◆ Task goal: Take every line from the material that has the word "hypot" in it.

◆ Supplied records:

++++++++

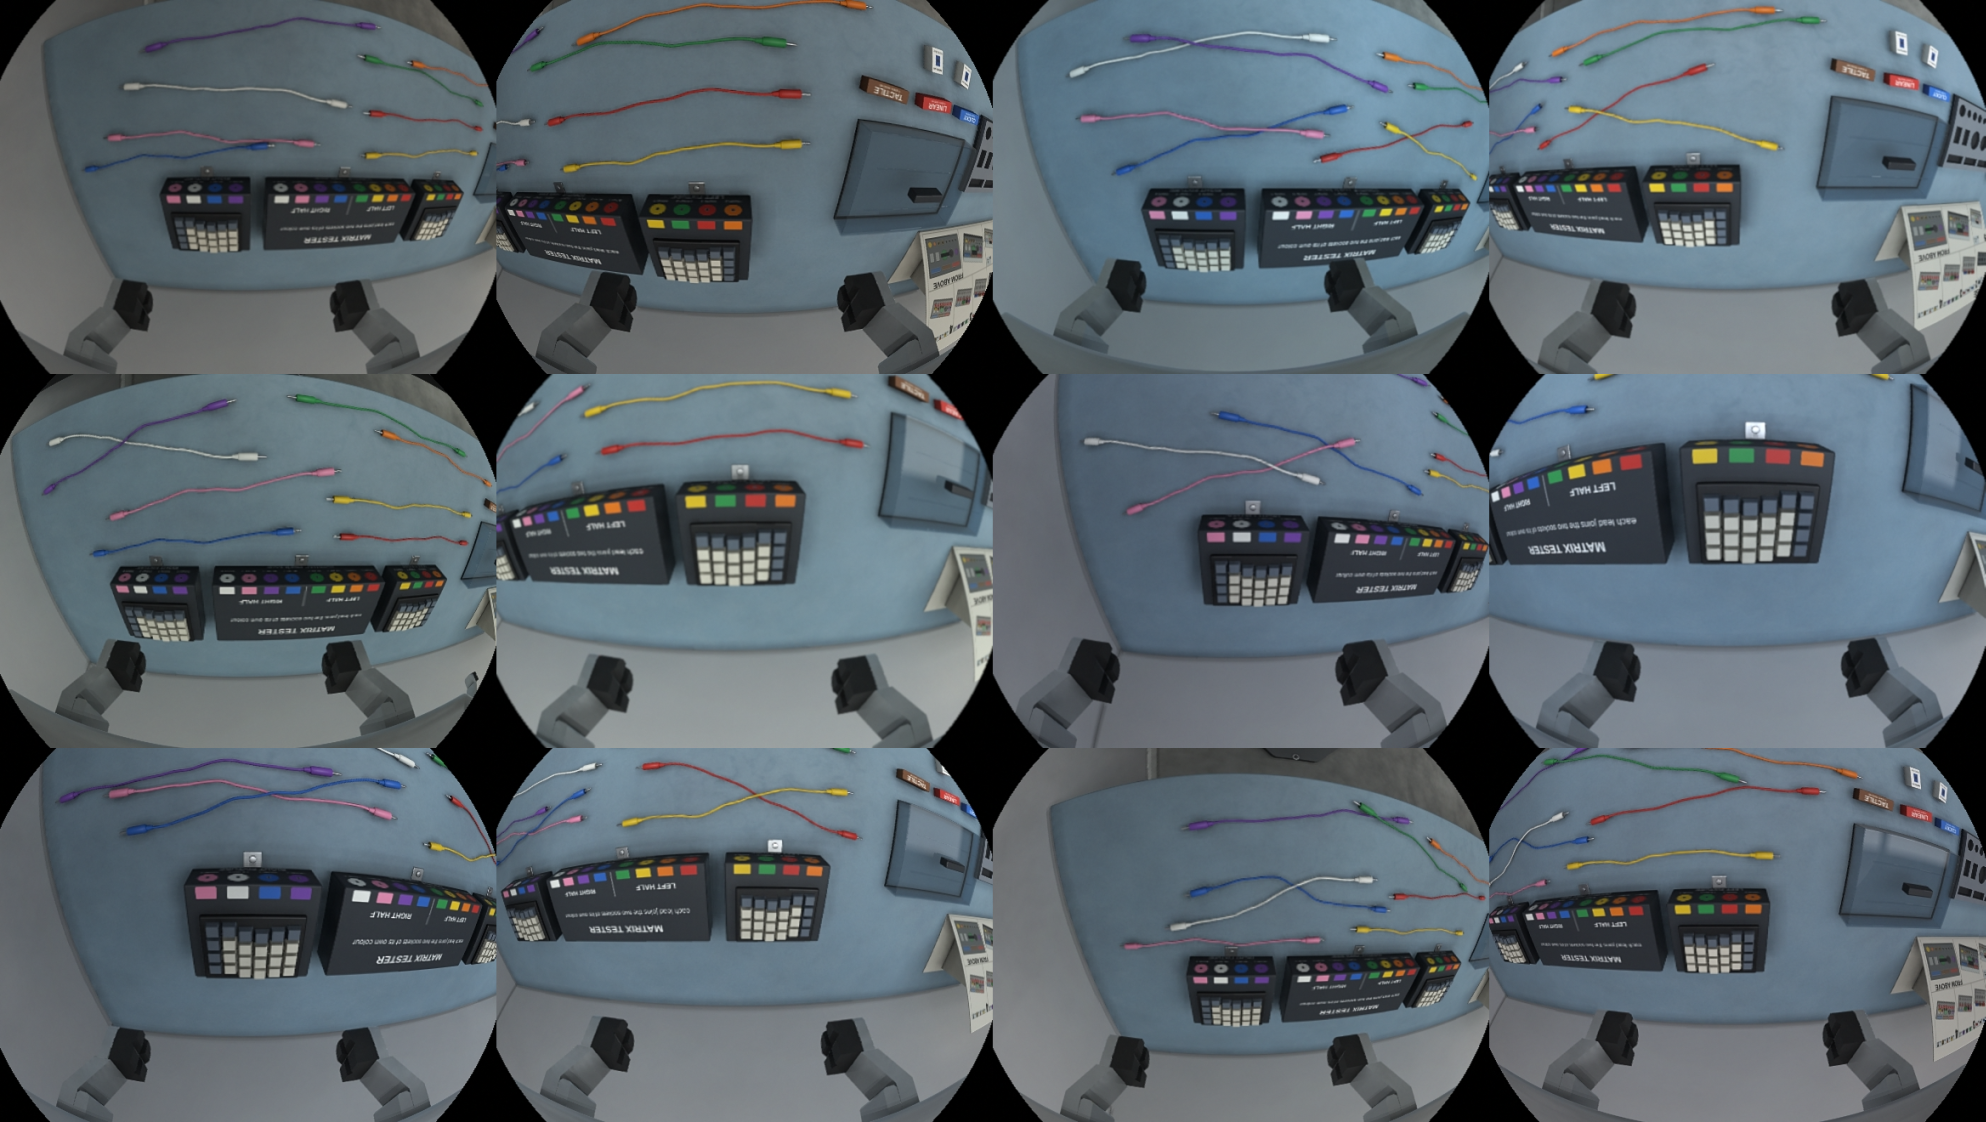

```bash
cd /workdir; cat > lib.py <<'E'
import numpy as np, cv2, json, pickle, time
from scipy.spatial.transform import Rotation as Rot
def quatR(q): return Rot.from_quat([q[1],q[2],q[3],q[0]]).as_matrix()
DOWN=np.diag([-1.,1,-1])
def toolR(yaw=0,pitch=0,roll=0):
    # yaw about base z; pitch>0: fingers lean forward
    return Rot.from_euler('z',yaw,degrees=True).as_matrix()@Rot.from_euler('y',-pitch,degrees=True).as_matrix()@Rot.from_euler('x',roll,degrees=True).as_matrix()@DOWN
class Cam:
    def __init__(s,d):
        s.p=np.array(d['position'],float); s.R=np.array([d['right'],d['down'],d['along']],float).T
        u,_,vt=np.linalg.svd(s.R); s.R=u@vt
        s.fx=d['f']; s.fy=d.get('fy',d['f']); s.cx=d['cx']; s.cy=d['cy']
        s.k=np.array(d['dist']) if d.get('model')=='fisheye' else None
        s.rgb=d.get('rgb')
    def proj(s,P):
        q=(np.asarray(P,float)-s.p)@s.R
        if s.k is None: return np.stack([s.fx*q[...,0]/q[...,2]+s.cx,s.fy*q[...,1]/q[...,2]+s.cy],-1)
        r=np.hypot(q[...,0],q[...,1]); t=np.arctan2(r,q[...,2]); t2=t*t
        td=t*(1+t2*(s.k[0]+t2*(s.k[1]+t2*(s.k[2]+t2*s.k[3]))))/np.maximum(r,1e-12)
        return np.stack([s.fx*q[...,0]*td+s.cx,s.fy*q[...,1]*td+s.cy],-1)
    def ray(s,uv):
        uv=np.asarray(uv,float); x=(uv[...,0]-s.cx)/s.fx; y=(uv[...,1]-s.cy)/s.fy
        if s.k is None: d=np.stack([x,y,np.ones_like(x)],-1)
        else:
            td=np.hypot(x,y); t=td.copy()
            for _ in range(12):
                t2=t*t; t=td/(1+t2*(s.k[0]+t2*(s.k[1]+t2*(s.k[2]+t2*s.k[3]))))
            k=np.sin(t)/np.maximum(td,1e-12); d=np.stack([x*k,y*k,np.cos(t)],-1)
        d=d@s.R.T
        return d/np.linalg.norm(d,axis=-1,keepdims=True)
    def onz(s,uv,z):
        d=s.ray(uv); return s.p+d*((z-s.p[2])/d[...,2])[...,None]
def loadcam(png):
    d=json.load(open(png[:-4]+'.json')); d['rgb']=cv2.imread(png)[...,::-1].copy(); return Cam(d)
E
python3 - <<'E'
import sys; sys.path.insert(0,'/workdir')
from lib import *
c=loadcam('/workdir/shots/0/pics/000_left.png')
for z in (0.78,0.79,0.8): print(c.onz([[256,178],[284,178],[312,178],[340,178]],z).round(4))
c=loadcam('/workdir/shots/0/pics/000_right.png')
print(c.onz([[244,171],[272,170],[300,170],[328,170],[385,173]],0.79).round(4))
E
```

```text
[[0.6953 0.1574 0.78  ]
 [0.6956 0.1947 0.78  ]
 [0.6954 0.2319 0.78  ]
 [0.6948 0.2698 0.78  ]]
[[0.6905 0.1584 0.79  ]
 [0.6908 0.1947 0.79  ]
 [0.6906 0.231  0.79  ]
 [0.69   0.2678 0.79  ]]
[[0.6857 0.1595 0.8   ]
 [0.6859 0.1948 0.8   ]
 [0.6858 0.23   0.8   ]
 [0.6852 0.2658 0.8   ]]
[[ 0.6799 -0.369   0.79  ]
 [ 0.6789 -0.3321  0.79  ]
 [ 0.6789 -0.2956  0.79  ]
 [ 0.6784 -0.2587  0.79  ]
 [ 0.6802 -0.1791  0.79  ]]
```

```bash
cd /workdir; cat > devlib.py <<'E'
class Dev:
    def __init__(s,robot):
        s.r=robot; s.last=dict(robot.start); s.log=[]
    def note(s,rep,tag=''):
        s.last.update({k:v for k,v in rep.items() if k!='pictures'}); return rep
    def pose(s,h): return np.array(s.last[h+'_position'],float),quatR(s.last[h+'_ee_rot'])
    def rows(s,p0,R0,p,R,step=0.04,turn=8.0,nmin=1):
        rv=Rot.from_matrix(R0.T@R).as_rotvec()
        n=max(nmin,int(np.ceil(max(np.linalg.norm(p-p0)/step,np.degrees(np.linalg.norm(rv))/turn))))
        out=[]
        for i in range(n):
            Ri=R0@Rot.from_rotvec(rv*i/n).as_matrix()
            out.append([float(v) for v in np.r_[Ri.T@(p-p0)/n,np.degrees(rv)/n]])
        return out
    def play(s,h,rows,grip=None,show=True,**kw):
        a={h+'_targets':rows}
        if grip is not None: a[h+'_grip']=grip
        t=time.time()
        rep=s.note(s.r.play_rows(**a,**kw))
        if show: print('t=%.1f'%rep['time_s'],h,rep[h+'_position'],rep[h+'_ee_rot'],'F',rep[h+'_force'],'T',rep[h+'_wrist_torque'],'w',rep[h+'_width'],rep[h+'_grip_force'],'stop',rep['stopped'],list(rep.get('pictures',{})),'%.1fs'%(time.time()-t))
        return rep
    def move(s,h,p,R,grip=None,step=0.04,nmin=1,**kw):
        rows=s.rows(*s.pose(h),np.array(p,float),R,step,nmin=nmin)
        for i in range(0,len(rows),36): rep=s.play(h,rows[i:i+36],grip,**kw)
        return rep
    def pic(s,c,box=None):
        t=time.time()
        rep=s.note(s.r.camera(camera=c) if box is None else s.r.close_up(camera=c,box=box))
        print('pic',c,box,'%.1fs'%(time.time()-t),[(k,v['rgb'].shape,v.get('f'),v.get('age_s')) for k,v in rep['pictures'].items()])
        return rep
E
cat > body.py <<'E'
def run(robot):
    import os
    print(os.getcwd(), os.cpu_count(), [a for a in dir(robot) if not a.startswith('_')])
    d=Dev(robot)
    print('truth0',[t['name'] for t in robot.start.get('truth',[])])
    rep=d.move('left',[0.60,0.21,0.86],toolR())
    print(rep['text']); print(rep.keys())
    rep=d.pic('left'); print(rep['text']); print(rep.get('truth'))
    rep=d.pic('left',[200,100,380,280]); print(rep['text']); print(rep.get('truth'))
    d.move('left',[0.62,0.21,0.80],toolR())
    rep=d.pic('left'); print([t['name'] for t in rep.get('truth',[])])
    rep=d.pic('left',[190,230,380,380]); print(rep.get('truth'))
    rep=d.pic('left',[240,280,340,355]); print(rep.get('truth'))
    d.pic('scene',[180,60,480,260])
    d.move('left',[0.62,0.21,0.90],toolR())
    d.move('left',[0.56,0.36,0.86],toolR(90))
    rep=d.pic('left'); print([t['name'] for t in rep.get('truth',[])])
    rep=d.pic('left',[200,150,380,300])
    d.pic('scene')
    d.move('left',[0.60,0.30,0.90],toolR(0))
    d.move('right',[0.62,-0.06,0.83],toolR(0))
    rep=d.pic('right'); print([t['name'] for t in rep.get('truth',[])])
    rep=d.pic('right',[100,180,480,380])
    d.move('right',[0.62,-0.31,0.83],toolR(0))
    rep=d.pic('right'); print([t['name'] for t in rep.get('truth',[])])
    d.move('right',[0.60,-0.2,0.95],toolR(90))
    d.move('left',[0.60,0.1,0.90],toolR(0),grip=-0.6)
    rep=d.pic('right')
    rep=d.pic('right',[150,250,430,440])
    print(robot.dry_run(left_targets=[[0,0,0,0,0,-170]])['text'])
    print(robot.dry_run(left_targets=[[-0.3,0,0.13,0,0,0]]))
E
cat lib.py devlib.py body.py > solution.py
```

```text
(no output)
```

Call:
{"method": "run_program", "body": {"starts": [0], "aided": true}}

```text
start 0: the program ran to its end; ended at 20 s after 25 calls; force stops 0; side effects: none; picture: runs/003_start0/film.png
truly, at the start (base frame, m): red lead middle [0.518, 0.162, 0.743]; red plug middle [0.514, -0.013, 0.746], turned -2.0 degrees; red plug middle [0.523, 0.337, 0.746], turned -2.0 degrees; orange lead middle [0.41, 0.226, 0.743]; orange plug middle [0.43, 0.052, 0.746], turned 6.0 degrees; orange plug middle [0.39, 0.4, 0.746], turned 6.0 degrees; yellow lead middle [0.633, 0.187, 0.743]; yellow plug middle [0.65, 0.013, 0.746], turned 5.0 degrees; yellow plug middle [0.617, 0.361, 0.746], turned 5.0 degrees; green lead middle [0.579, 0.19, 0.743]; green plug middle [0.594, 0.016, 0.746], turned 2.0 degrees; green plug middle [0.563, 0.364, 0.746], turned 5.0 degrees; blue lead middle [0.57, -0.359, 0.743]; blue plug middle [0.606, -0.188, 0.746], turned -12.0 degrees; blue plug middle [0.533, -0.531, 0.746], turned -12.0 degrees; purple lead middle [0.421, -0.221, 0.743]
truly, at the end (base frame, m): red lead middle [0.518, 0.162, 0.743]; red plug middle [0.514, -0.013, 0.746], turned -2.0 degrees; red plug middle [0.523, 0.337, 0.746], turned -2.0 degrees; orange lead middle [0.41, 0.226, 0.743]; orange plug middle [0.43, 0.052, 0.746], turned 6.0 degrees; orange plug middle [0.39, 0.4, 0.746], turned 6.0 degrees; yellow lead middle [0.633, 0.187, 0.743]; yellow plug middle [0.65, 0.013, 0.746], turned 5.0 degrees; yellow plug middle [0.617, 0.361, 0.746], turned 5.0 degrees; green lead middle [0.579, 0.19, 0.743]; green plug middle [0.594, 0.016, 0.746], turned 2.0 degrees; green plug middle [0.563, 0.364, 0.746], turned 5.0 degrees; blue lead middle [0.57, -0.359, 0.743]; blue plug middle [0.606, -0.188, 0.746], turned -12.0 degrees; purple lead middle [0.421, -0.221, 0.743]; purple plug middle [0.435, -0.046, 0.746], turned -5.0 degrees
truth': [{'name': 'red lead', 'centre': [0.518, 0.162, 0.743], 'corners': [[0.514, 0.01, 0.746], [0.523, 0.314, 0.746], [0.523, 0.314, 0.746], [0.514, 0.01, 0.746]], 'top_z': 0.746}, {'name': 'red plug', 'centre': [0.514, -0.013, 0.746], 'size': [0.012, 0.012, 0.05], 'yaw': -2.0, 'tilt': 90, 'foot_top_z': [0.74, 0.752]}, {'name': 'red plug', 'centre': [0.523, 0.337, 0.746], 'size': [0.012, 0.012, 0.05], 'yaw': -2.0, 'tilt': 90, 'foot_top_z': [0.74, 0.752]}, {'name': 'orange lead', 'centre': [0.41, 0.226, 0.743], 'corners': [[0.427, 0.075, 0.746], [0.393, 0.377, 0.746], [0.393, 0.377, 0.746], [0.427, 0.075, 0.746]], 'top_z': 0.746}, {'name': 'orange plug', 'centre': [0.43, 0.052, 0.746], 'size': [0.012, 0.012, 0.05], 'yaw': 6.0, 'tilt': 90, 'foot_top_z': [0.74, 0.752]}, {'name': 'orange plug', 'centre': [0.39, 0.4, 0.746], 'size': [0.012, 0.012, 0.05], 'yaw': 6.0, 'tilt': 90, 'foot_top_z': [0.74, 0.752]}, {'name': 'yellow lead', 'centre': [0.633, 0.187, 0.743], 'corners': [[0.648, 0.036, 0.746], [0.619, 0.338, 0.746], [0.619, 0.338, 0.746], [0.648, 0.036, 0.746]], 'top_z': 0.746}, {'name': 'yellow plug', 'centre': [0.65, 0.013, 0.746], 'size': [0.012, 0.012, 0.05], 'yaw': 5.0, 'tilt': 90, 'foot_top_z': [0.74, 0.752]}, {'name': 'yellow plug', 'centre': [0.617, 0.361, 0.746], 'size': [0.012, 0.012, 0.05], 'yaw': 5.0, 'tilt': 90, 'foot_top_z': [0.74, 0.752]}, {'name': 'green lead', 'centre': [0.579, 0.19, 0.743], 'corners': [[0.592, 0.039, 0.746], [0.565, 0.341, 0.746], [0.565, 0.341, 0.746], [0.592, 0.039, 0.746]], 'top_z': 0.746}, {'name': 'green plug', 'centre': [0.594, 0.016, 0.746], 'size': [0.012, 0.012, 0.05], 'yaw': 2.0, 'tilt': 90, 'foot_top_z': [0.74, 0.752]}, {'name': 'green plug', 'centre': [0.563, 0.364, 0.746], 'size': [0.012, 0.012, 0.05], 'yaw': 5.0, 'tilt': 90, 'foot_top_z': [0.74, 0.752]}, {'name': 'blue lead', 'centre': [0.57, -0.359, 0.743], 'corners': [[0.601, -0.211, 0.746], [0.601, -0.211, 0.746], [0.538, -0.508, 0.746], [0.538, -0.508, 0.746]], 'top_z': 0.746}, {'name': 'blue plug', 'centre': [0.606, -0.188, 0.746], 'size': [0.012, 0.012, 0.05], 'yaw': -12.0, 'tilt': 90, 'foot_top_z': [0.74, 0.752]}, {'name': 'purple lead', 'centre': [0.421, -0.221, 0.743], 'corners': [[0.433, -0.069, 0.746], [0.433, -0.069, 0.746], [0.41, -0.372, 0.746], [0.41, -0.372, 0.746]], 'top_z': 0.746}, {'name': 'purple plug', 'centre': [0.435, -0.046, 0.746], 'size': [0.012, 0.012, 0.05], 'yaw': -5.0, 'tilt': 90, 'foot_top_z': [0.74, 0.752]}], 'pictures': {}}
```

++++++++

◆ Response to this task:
        r=np.hypot(q[...,0],q[...,1]); t=np.arctan2(r,q[...,2]); t2=t*t
            td=np.hypot(x,y); t=td.copy()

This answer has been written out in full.